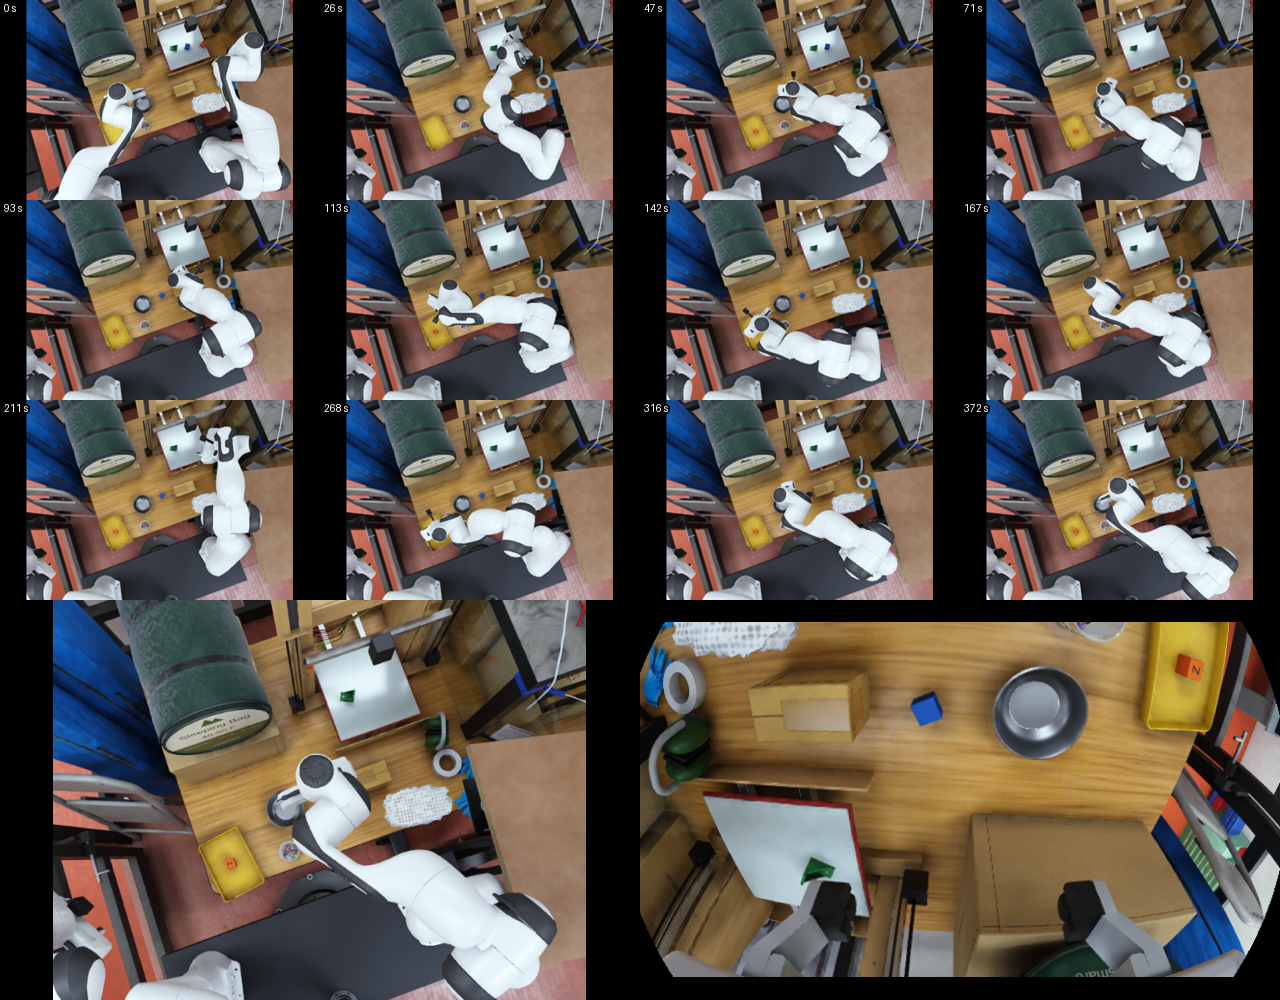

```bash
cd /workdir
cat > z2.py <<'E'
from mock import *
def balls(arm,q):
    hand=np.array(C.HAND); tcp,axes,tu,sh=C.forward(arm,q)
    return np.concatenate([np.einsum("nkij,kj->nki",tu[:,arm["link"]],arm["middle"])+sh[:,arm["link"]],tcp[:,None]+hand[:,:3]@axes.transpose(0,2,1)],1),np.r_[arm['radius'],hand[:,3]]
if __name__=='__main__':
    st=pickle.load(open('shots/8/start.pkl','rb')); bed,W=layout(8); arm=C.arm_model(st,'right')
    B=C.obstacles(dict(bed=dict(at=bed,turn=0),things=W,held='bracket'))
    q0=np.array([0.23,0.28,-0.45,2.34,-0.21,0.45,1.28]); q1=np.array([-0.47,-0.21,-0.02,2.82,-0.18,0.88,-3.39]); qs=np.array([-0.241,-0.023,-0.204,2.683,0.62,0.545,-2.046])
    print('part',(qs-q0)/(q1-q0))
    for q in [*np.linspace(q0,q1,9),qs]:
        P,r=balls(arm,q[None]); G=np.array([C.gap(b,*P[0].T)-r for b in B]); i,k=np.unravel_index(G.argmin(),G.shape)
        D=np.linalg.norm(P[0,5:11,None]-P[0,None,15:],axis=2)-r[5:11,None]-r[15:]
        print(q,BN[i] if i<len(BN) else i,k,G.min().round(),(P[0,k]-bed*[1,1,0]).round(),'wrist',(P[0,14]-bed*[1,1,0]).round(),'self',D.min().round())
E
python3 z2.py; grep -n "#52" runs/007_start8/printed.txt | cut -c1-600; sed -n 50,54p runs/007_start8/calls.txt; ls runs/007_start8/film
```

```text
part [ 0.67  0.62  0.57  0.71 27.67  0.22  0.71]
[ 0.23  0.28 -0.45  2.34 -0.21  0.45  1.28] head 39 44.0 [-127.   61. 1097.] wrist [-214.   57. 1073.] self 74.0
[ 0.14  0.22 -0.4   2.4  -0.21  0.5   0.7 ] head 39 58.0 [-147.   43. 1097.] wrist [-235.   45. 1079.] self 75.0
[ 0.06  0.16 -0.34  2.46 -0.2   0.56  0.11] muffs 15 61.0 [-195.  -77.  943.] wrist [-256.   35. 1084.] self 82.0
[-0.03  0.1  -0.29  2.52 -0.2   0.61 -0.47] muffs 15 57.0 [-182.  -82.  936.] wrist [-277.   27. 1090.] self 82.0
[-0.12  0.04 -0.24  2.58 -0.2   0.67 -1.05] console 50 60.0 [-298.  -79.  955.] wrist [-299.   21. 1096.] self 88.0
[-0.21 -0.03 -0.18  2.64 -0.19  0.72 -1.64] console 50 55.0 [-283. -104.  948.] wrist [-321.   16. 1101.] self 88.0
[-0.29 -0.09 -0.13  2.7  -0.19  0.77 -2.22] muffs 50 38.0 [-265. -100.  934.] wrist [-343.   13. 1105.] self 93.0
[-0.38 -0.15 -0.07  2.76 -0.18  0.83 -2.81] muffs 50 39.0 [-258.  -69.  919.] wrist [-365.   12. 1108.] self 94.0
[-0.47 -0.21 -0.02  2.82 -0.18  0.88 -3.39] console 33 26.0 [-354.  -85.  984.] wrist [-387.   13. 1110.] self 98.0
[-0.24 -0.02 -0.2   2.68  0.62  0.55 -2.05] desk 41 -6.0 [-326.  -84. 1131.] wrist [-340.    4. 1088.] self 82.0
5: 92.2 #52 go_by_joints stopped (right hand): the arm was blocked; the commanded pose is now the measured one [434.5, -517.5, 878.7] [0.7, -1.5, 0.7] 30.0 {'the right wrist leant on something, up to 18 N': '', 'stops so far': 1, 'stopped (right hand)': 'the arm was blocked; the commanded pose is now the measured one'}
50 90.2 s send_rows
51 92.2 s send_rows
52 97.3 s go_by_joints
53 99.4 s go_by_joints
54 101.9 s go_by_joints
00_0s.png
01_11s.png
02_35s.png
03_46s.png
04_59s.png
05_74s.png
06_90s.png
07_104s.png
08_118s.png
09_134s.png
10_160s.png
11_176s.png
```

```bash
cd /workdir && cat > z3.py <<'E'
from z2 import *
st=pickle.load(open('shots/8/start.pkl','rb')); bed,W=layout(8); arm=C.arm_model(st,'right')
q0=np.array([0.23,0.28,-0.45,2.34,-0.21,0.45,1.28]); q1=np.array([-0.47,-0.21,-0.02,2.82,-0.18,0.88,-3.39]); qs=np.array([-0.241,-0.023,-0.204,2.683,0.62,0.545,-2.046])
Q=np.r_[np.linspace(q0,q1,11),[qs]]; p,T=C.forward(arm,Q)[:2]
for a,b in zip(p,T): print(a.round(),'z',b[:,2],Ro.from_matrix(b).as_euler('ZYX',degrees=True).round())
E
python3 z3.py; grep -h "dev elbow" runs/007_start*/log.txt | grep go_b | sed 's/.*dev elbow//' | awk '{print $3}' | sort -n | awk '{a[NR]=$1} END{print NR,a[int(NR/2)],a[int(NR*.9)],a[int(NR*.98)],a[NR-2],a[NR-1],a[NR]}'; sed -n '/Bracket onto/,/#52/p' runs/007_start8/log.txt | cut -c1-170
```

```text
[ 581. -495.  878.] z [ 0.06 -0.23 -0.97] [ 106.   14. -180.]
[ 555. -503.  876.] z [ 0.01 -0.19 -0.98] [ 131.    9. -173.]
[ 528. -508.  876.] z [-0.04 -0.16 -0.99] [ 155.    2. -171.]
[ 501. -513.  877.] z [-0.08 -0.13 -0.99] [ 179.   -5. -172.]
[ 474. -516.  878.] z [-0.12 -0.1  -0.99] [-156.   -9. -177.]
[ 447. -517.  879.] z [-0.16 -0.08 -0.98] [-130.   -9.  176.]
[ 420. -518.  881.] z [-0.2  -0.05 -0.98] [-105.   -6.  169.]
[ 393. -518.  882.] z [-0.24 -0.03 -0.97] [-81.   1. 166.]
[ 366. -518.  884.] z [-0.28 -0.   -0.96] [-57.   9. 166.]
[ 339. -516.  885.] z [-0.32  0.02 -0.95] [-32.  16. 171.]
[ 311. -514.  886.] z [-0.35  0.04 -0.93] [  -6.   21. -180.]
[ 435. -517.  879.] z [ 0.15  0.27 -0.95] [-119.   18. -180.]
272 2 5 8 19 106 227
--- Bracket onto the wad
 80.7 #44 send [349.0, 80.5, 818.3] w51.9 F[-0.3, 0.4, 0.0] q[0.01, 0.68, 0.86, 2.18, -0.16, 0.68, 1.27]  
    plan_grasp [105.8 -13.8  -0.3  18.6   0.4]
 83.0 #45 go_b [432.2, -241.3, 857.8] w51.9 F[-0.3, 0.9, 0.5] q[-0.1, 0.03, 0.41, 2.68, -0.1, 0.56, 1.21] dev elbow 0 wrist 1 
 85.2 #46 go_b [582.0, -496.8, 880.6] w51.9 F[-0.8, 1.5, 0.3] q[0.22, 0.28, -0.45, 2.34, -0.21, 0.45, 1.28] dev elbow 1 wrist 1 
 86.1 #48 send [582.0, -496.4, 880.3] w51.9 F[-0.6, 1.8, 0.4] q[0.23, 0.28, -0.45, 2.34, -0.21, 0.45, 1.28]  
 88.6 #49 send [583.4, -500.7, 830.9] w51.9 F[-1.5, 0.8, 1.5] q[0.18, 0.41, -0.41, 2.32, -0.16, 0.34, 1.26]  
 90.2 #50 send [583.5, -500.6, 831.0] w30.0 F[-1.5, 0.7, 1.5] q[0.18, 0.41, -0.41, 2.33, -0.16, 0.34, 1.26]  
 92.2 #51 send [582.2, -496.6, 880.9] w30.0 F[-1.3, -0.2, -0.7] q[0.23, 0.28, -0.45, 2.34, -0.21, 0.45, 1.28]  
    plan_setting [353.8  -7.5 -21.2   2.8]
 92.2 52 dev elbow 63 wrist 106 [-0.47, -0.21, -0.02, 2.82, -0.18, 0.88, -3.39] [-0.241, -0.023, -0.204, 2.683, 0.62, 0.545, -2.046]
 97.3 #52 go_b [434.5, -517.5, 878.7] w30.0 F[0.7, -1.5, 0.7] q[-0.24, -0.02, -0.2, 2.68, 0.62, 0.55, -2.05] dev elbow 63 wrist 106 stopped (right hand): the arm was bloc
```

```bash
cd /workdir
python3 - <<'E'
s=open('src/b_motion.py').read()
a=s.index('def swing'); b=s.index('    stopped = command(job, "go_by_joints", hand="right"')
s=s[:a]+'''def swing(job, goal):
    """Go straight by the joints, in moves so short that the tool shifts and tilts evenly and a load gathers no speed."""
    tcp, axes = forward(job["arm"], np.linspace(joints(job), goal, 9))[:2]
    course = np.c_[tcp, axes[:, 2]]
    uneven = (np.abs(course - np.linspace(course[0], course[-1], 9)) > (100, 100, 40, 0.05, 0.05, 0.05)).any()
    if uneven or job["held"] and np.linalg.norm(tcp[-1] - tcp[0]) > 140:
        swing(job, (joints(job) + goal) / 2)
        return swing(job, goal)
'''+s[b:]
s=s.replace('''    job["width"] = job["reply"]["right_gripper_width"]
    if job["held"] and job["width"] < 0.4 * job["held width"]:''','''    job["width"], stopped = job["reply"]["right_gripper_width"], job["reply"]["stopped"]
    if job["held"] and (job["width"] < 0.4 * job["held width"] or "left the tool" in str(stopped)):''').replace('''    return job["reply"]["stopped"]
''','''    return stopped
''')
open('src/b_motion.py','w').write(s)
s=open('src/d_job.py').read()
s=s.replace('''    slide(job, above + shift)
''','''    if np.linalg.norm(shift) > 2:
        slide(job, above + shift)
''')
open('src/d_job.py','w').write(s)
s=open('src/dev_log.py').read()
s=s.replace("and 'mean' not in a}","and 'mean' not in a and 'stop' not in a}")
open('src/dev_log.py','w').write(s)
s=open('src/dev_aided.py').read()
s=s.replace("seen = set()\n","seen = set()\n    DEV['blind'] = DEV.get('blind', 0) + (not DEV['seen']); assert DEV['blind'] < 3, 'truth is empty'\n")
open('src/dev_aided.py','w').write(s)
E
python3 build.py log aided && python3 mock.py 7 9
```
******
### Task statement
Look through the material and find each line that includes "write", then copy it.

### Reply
open('src/b_motion.py','w').write(s)
open('src/d_job.py','w').write(s)
open('src/dev_log.py','w').write(s)
open('src/dev_aided.py','w').write(s)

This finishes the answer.